Да того... полотенце чтобы большое сготовили, потому что в этом случае я
ведь буду самый большой крест макать".
Егорка возвратился домой бегом и с прискоком и, проходя мимо слухового
окна, даже дьяволу шиш показал. Да и все приободрились, решив, что одну
ночь как-нибудь уже можно прокоротать, а чтобы не было очень страшно, то
все легли вместе в одной комнате, и только Егорка поместился на кухне, при
Марфутке, чтобы той не страшно было ночью вставать переваливать тесто,
которое роскошно грелось и подходило под шубою на краю печки.
Бес между тем совсем присмирел, он точно как будто прознал обо всем,
что на его голову затевалось. Целый день он не сделал никому из семейства
никакой гадости, только кое-кому слышалось все, что он как будто сопел; а
к ночи, когда стал забирать большой мороз, начал будто даже и покряхтывать
и зубами щелкать. Это и во всю ночь слышалось и Марье Матвеевне и всем,
кто на более или менее короткое время просыпался, но никого сильно это не
тревожило; всякий говорил только: "Так ему, врагу христианскому, и надо",
- и, перекрестясь, поворачивался на другой бок и засыпал.
Но, увы, такое пренебрежение, однако, было еще несвоевременно, оно
вывело злого духа из терпения, и в тот самый момент, как у церкви отца
Флавиана раздался третий удар утреннего колокола, на чердаке у Марьи
Матвеевны послышался самый жалостный стон, и в то же самое время в кухне
что-то рухнуло и полетело с необъяснимым шумом.
Марья Матвеевна вскочила и, забыв весь страх, выбежала в чем была на
этот разгром и остолбенела от новой бесовской каверзы.
Перед нею на полу у самой печи, на краю которой подходило в корчаге
пирожное тесто, стоял Егорка, весь с головы до ног обмазанный тестом, а
вокруг него валялись черепки разбитой корчаги.
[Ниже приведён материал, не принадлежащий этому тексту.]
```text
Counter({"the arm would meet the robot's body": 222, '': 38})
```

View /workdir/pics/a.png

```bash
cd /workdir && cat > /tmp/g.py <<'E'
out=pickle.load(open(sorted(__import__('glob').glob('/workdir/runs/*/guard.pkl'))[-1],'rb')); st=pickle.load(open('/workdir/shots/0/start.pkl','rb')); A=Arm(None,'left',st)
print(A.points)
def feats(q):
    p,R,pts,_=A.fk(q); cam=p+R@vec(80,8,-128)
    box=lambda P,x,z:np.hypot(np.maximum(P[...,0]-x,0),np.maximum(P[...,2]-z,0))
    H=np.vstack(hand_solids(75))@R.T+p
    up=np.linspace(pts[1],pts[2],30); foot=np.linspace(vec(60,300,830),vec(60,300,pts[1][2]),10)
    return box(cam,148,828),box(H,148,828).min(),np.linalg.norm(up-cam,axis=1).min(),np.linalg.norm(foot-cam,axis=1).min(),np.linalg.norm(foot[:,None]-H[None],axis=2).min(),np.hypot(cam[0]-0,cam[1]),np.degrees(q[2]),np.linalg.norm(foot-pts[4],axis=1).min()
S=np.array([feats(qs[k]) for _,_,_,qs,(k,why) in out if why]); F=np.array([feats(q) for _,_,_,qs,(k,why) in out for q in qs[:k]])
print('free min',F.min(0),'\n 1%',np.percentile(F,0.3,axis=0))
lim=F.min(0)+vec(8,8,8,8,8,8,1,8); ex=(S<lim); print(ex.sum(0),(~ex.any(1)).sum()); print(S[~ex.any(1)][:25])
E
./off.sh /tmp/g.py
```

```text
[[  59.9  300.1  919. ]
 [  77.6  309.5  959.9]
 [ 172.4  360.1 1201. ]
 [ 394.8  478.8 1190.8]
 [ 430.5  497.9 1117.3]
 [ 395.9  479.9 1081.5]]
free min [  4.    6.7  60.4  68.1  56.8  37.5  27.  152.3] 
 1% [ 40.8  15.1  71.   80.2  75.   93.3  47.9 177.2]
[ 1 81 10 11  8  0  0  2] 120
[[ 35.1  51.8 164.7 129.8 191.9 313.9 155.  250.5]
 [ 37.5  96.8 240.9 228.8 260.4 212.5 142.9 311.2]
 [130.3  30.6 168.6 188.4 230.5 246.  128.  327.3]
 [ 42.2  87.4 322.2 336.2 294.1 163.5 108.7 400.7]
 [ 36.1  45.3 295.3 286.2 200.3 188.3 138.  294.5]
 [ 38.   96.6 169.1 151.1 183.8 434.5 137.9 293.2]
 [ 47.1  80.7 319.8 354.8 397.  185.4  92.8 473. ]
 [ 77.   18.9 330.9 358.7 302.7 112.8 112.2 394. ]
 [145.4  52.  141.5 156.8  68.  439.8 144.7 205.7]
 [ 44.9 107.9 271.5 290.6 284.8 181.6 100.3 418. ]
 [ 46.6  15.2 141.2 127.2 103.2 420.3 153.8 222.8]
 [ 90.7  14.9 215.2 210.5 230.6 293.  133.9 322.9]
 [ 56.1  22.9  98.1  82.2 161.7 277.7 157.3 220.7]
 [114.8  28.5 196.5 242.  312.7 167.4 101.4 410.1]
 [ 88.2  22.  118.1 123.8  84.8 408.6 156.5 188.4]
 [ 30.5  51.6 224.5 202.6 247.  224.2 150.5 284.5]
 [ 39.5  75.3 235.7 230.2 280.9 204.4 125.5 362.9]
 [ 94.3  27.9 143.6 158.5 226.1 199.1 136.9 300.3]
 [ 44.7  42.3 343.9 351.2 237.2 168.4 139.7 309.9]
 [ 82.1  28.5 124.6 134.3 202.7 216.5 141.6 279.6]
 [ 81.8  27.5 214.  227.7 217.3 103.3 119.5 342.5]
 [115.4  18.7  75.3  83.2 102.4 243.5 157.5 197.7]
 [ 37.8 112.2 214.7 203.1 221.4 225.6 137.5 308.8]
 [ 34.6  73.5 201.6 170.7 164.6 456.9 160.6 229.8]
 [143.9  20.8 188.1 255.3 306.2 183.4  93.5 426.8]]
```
И Марья Матвеевна, и Егор, и спустившая ноги с печи батрачка Марфутка,
все втроем так были этим озадачены, что в один голос крикнули:
"А, чтоб тебе пусто было!"
Таким-то недобрым предзнаменованием начался этот новый день, которому
суждено было осветить борьбу отца Флавиана и дьякона Саввы с загадочным
существом, шумевшим на чердаке и дошедшим до той крайней дерзости, чтобы
выбросить из горшка все тесто, назначенное на пироги духовенству.
И когда это, в какое время? Когда уже нельзя было завести новой опары и
когда о железное кольцо калитки звякал рукою сухой, длинный пономарь,
тащивший луженую чашу.
Как теперь все это уладить, чтобы не пострадало дело, которое имело
такое дурное начало и могло иметь еще худший конец?
По правде сказать, все это было гораздо интереснее, чем весь
Пекторалис, к судьбе которого это, по-видимому, весьма стороннее
обстоятельство имело самое близкое и роковое касательство.
- Марья Матвеевна была в страшном горе по поводу происшествия с тестом;
она решительно не знала, как объявить отцу Флавиану, что ему нет пирогов с
морковью, и решилась не смущать его этим, по крайней мере, до тех пор,
пока он отслужит водосвятие. Как женщина благоразумная и опытная, она
держалась выжидательного метода и была уверена, что время большой
фокусник, способный помочь там, где уже, кажется, и нет никакой
возможности ждать помощи. Так и вышло, водосвятие было начато тотчас же,
как пришло духовенство, а прежде чем служба была окончена, дело приняло
такой неожиданный оборот, что о пирогах с морковью некогда стало и думать.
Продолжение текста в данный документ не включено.